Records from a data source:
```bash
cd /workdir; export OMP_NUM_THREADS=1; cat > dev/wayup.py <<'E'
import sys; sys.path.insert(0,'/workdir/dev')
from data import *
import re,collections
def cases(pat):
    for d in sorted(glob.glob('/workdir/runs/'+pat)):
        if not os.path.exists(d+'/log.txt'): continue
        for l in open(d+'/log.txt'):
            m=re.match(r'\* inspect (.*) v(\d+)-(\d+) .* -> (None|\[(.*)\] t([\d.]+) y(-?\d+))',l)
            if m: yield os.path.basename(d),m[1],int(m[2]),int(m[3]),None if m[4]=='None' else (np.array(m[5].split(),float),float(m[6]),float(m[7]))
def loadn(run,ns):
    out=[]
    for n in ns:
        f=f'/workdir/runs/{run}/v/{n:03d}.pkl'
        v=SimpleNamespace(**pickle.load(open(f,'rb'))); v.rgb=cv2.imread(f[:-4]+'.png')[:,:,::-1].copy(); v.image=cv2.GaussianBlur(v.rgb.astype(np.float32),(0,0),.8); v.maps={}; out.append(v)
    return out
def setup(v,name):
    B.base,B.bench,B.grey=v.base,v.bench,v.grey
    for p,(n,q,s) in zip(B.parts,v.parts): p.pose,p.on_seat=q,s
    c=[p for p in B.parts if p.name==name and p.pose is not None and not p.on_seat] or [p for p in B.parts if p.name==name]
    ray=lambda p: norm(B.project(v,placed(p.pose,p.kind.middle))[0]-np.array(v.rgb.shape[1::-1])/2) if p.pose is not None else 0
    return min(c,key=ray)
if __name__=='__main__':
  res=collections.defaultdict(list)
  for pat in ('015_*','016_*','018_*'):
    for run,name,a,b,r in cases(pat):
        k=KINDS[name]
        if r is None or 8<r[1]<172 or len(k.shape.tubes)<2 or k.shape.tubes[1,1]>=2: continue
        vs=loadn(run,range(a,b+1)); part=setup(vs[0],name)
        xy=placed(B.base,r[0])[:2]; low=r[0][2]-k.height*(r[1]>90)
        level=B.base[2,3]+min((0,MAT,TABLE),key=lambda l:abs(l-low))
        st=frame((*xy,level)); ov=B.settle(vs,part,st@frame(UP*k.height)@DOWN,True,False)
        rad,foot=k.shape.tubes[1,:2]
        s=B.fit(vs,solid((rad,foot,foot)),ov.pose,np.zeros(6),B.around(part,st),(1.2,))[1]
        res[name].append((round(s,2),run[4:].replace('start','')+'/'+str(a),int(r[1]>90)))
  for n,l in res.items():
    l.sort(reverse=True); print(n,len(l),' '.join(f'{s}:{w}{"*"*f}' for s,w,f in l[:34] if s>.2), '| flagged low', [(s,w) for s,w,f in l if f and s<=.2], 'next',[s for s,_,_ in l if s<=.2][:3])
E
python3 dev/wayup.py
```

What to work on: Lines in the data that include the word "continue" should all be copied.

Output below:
        if not os.path.exists(d+'/log.txt'): continue
        if r is None or 8<r[1]<172 or len(k.shape.tubes)<2 or k.shape.tubes[1,1]>=2: continue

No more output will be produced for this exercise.